= David Dawson (painter) =

British artist (born 1960)

David Dawson (born 1960) is a British artist, born near Pwllheli, North Wales.

==Biography==
He studied at Chelsea College of Art from 1984 to 1987, followed by the Royal College of Art from 1987 to 1989, where he was a contemporary of Tracey Emin and Jake and Dinos Chapman. Unlike them, however, even at this stage Dawson considered himself to be almost exclusively a painter.

In 1989, Dawson showed his works at Flowers Gallery. He was chosen for the 6th edition of Artist of the Day, a valuable platform for artists since 1983, by Joe Tilson. The exhibition showcased the work of ten artists, chosen not by the gallery, but by established professional practitioners who each nominated a talent of their choice.

After leaving the Royal College of Art he became an assistant to the artist Lucian Freud in 1991, whilst working for Freud's art dealer at the time James Kirkman, and he continued this role until Freud died, as well as being a frequent model for Freud's paintings.

Dawson exhibited his paintings at Marlborough Fine Art in London in a two-person show with Catherine Goodman in 2004, and in 2011 a private solo show at 61a Cadogan Square in London.

As well as being a painter, Dawson is also a photographer, with his most well known photographs being a series started in 2000 of Freud at work. These were shown at London's National Portrait Gallery in 2004, and 26 of them were acquired for the gallery's collection, including images of Freud painting David Hockney, visits to Freud's studio by Neil MacGregor and Frank Auerbach, and Freud painting Queen Elizabeth II. A number of Dawson's photographs of Freud also appeared in 2006 in the book Freud at Work.
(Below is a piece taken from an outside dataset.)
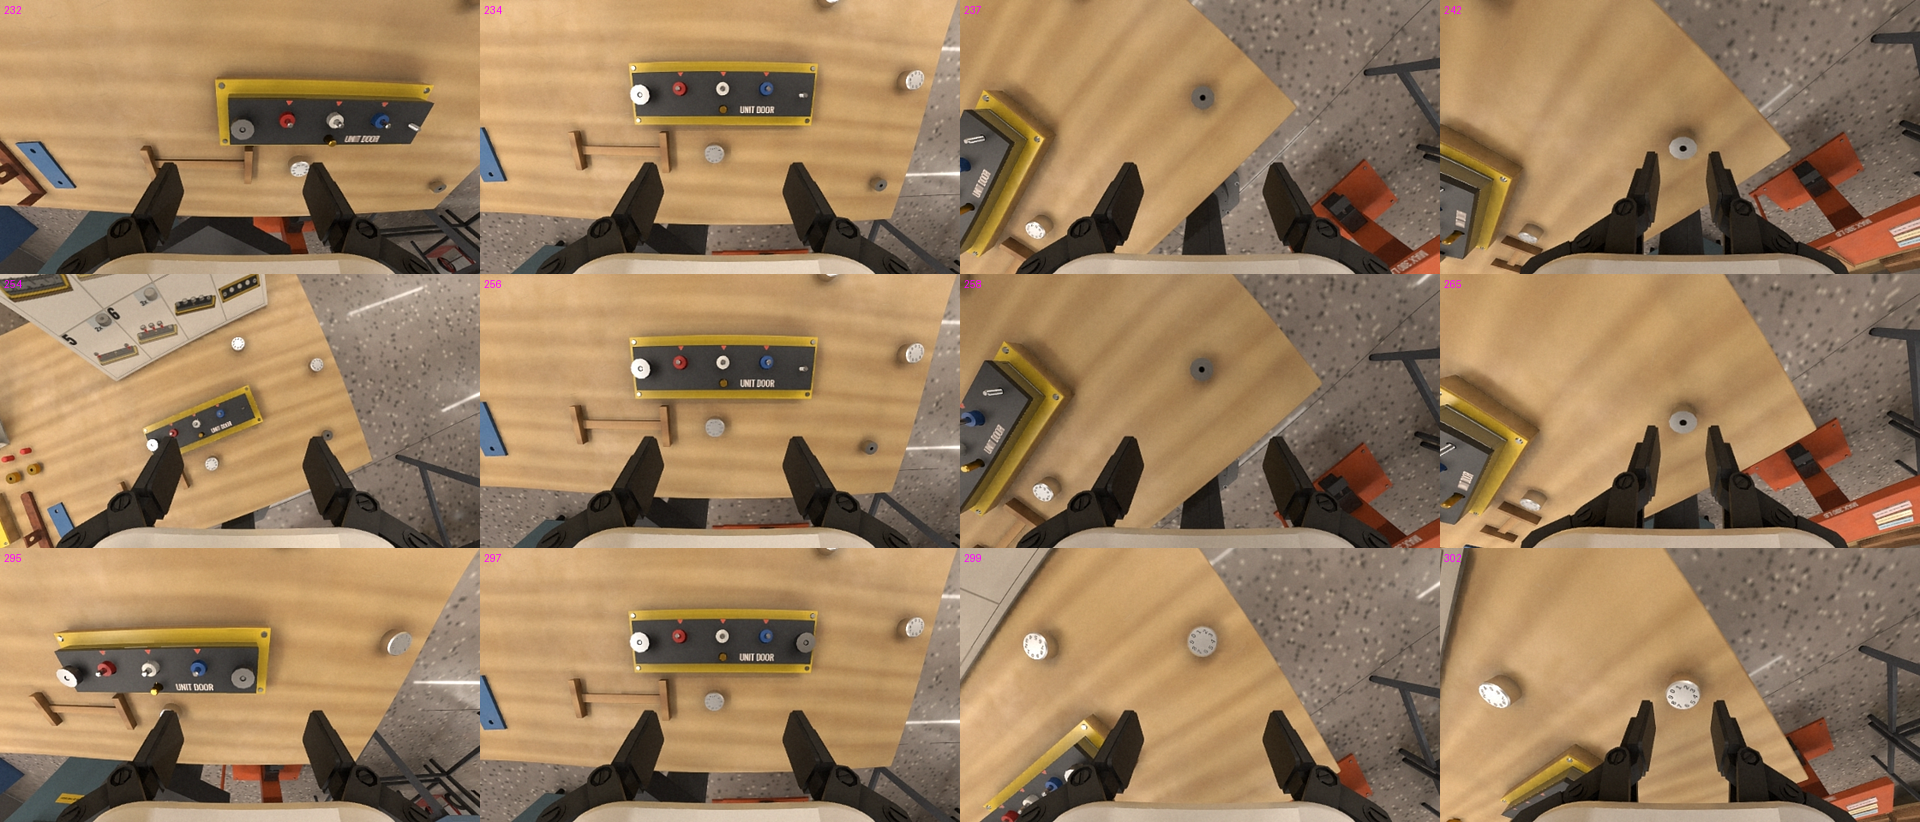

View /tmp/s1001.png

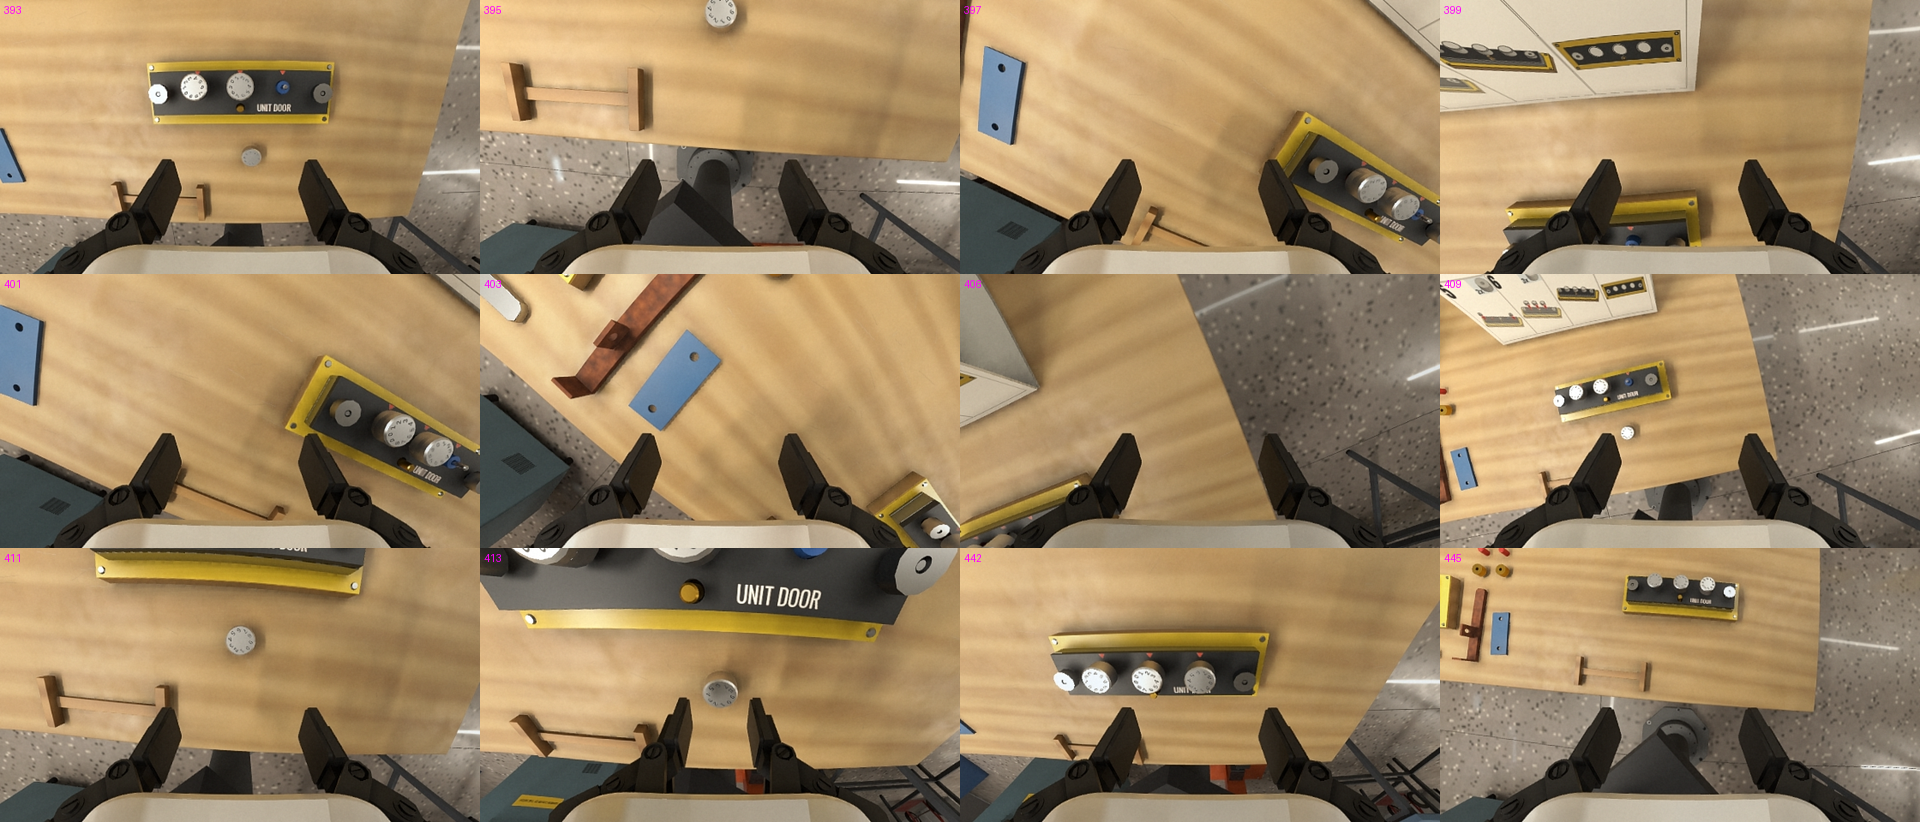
Dawson is represented by Marlborough Fine Art in London.

==Style and influences==
Dawson's paintings are realist in style and predominantly urban. His work has affinities with the School of London painters, including the paintings of Frank Auerbach, who is an acknowledged influence on him. However, there is a much clearer use of linear elements, with drawn structural lines often remaining evident in the finished paintings.

The urban subject matter could more accurately be described as 'suburban' as Dawson tends to concentrate on scenes from the area in which he lives, Kensal Rise in north London. He is quoted as saying, 'Looking out of the window is my starting point.' This approach has led to a series of paintings based on the cul-de-sac in which Dawson lives.

Although Dawson has acknowledged influence from abstract painters, including Jackson Pollock, his only works that are near abstract are a series of 'cloud paintings' depicting clouds against the sky. These were described by Dawson as being made to allow him to 'play with paint'. In his own estimation, however, he prefers to work from a physical subject, pushing it towards abstraction and then bringing it back towards realism.